“When I first read the script I was like, so this is just a movie about a guy going from woman to woman?” Cassandra Freeman said after the world premiere of Long Nights Short Mornings at SXSW. “No, thank you.”

Actually, Freeman ended up taking the part. But with the notable exception of her character, Brooklyn-based writer-director Chadd Harbold’s second feature pretty much is a movie about a guy going from woman to woman. Think of it as the dramatic counterpart to his 2013 comedy, How to Be a Man. That one, in which Gavin McInnes taught his kid how to be a grade-A a douchebag, milked the male id for laughs. In this one, Shiloh Fernandez plays James, a man-about-town who is probably the most miserable slave to his id since Michael Fassbender’s character in Shame.

No, James doesn’t end up weeping in the shower after getting blown in a gay bar. But his low point does occur to the tune of techno. It happens around the time he goes to Bossa Nova Civic Club and tries to get in on a bathroom coke sesh with a couple of underage girls, only to get called out for being the creepy old dude. This is the Bushwick version of rock bottom, folks.

Long Nights Short Mornings is framed as a series of vignettes.
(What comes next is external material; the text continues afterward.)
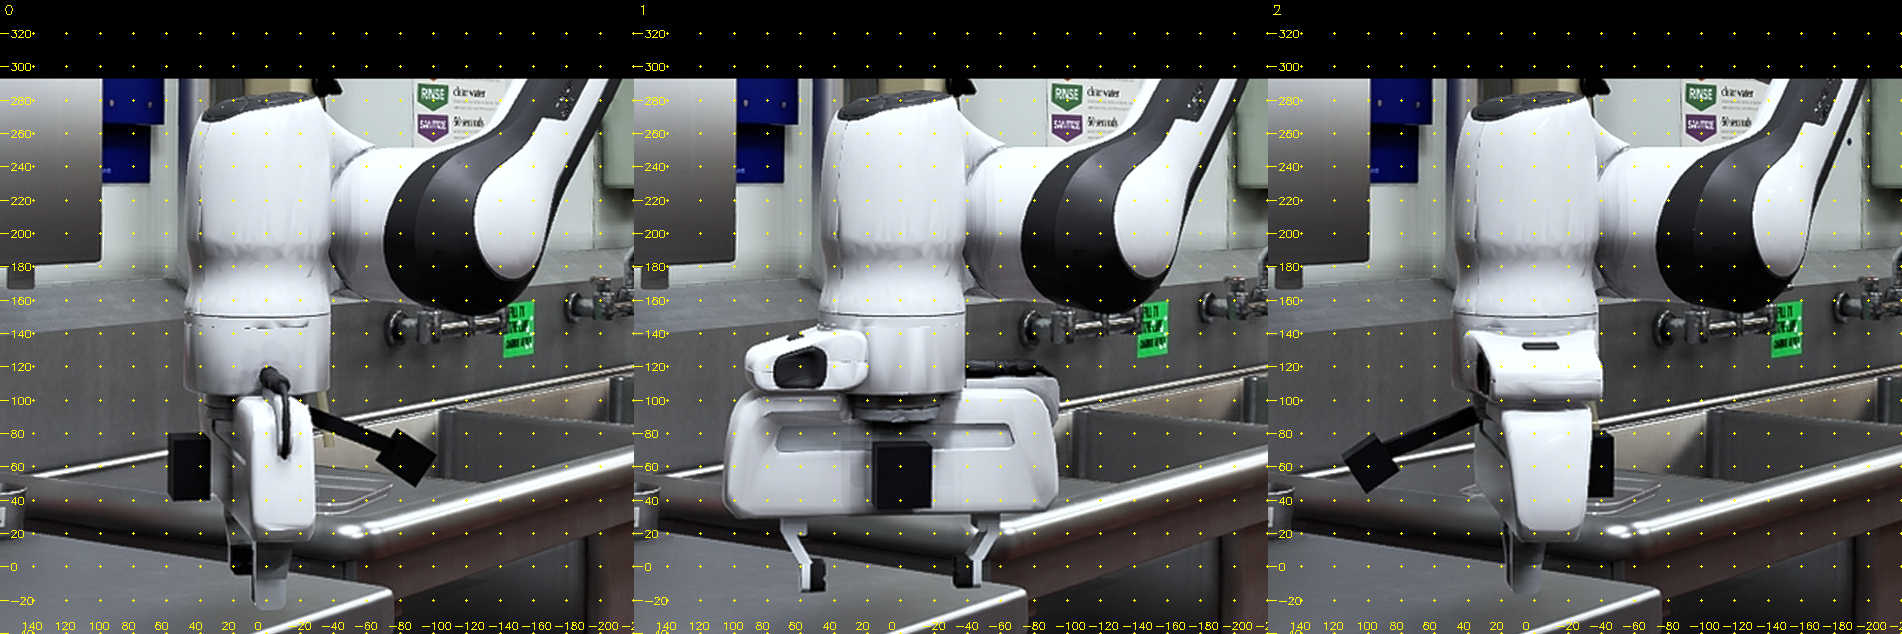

In each, James has a romantic entanglement (or disentanglement) with a new woman, or sometimes an ex. He’s not the worst guy in New York— more like the guy women think of when they say dating in New York is the worst. He’s allergic to commitment, not the best listener, more than a little insecure, but attractive and sauve/manipulative enough to clock digits even when he’s not sure if he really even wants them. He’s the kind of guy who borrows a girl’s favorite book and then lends it to another girl.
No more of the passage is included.